Chapter 11
Vascular Access Issues and Procedures
Bedside Ultrasonography in the ICU
Methodology
Ultrasound can be used in both static and dynamic capacities to aid in vascular access. Static ultrasound is the use of imaging to localize, characterize, and mark the vessel prior to beginning the procedure. In contrast, dynamic ultrasound uses imaging to visualize the needle and the vessel in real time during the procedure and to guide puncture of the vessel. It is optimal to apply both techniques: (1) assess vessel location and patency prior to preparing the patient and (2) perform the procedure using dynamic ultrasound guidance.
Arterial Catheterization
Sites
A number of superficial arteries are used for arterial catheterization in the adult, including the radial, ulnar, brachial, axillary, femoral, dorsalis pedis, and posterior tibial arteries (Table 11.1). Although the radial artery is the most commonly used site, alternative sites may be useful in certain situations. For example, when the radial artery is not palpable, the femoral artery is an acceptable alternative. Although some ICU clinicians perform an Allen test before radial artery cannulation to document the presence of collateral circulation (via the ulnar artery), many others do not. The medical literature, including large series of patients receiving radial artery cannulation, is equivocal regarding any benefit to including this test prior to cannulation. In addition, there is no consensus on the definition or significance of an abnormal test. Clearly, after arterial catheterization of any site, the distal extremity must be monitored for signs and symptoms of ischemia. If there is concern for ischemia, the arterial catheter should be removed and a vascular surgeon should be consulted for immediate evaluation.

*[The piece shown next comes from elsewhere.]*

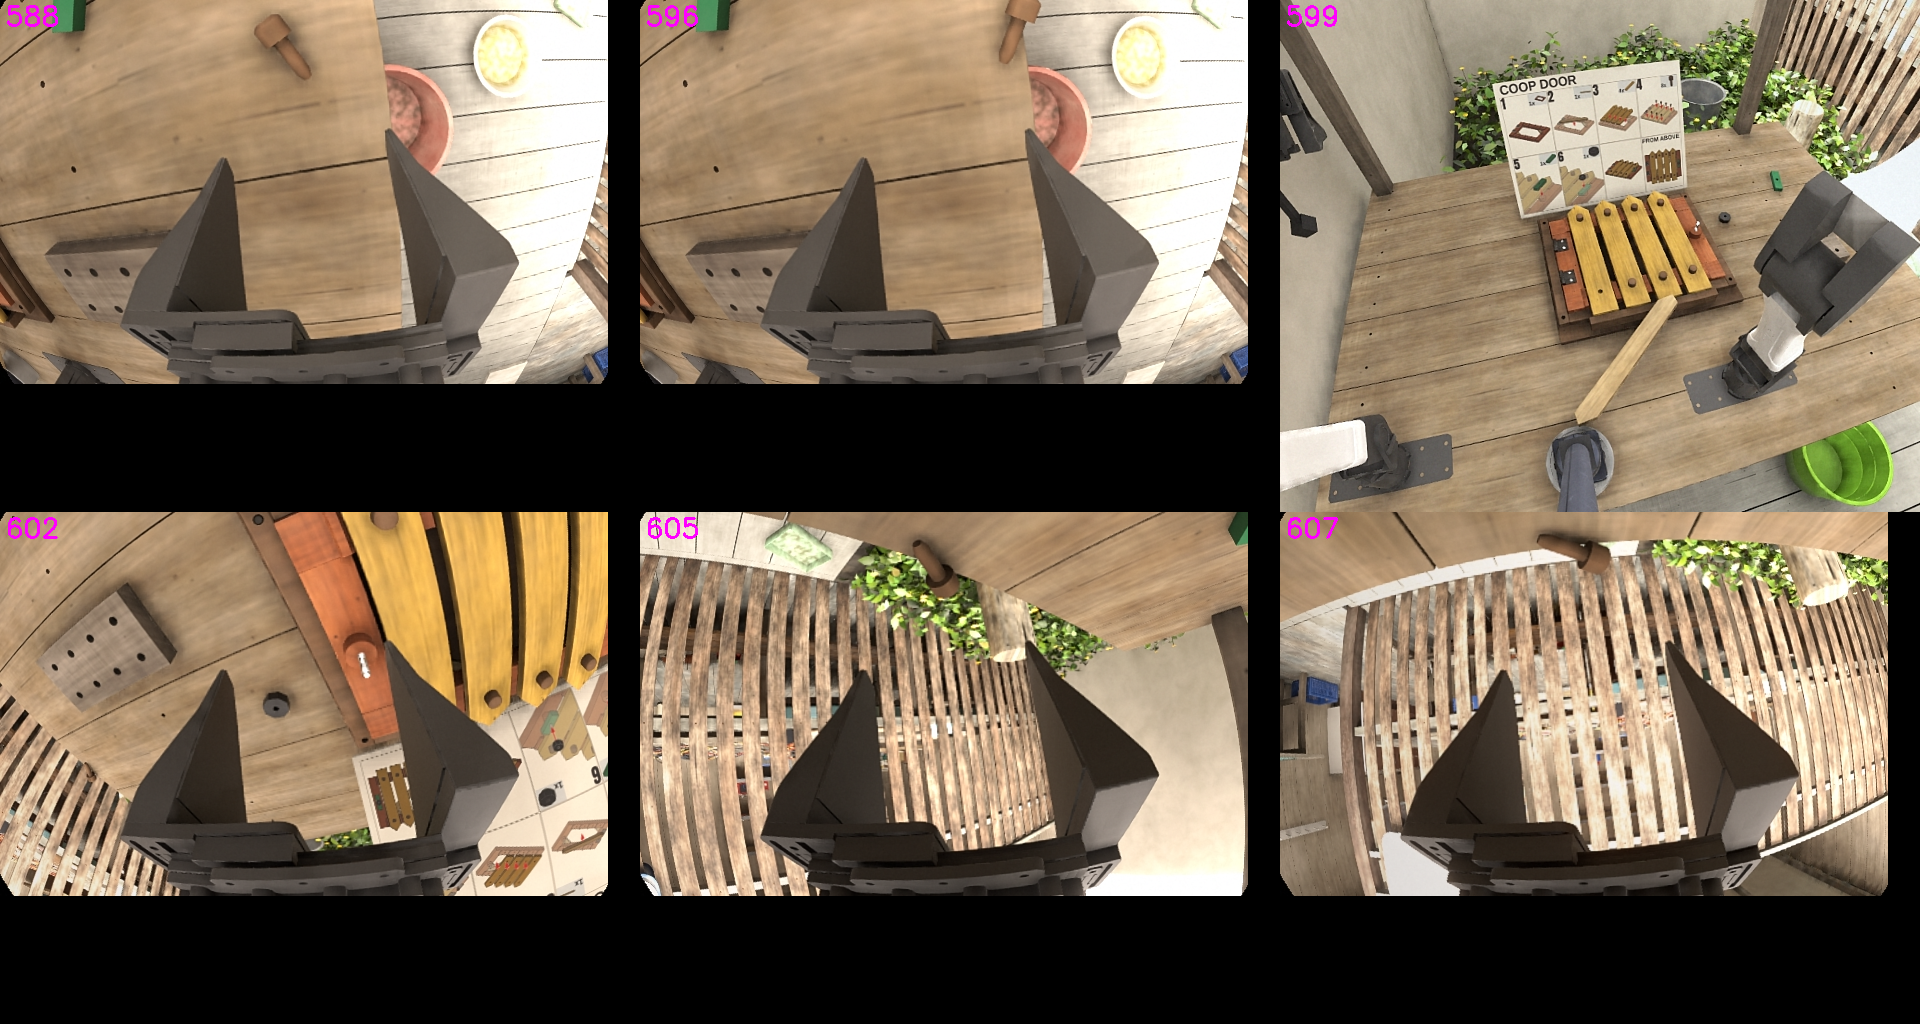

As with all procedures on ICU patients, the operator should observe standard safety measures prior to starting the procedures, including a “time out” or “pause” for safety, and document the pause (see Chapter 109). At a minimum, this should confirm that the following are correct: (1) the patient, (2) the procedure, and (3) the extremity and laterality (right versus left side). To perform vascular access using dynamic ultrasound, the ultrasound should be positioned in a manner that allows the practitioner easy viewing access without strain or discomfort. After the site is prepped in a standard and sterile manner, the operator dons hat, gown, and gloves. The sterile area should be draped, and ultrasound gel is placed inside a sterile plastic sleeve. An assistant then lowers the ultrasound probe into the sleeve taking care to avoid contamination of the operator, the sterile field, or the outer surface of the sleeve. The sleeve should be extended so that it covers both probe and cable, allowing the operator mobility without concern for impairing the sterility of the field. Sterile gel is then placed on the patient over the site of interest.
Insertion Methods
There are two common approaches to cannulating an artery in the ICU: direct cannulation of the vessel and the modified Seldinger technique. The direct approach involves insertion of the needle into the vessel lumen until arterial blood is identified. At this point the catheter is gently threaded over the needle into the artery. The direct approach can be used for catheterization of smaller vessels; however, it is often more difficult to perform and is not suggested for inexperienced operators.
The modified Seldinger technique is a multistage procedure (Figure 11.1). The first step involves insertion of the needle into the vessel lumen. Ultrasound guidance may be helpful during this step. The second step involves passing a thin guide wire through the needle into the lumen. After the wire is in the vessel lumen, the introducer needle is removed while the operator maintains control of the guide wire. Next, a plastic catheter is threaded over the wire into the vessel. The wire is now removed from the catheter lumen. Success is confirmed by the return of pulsatile blood from the catheter. Care should be taken to avoid traumatizing the vessel. The wire typically has a flexible, often J-shaped, tip and only this end of the wire should enter the vessel. The wire should never be advanced if resistance is met. Finally, a complication of this technique is inadvertent loss of the wire into the vessel, which can be avoided by maintaining control of some portion of the wire throughout the procedure.
The second method utilizes a separate guide wire. After puncturing the skin with the catheter and visualizing arterial blood in the reservoir, the catheter and needle are advanced slightly further so that the back wall of the artery is punctured (the so-called through-and-through technique). The needle is then removed. The catheter is very slowly withdrawn into the vessel. When pulsatile blood flow is again obtained, a small guide wire is advanced through the catheter into the vessel lumen. Finally, the catheter is advanced over the wire into the vessel.
Central Venous Catheterization
Indications
Central veins are cannulated for a variety of reasons in the ICU, including monitoring of pressure and central venous oxygen saturation as well as administration of fluids. Patients who lack suitable veins for reliable peripheral venous access often require central venous catheters. Central venous access is also indicated for the administration of vasoactive agents, hypertonic fluids, and other substances that may be injurious to peripheral veins (e.g., calcium chloride and vasopressors). Vasopressors can cause constriction and vessel injury when administered into small peripheral veins. Administering them centrally decreases the time between changes in dose and onset of effect because of the shorter “path length” between the drug infusion site and site of action. Finally, central venous access is required for pulmonary artery catheterization, temporary cardiac pacing, plasmapheresis, and hemodialysis.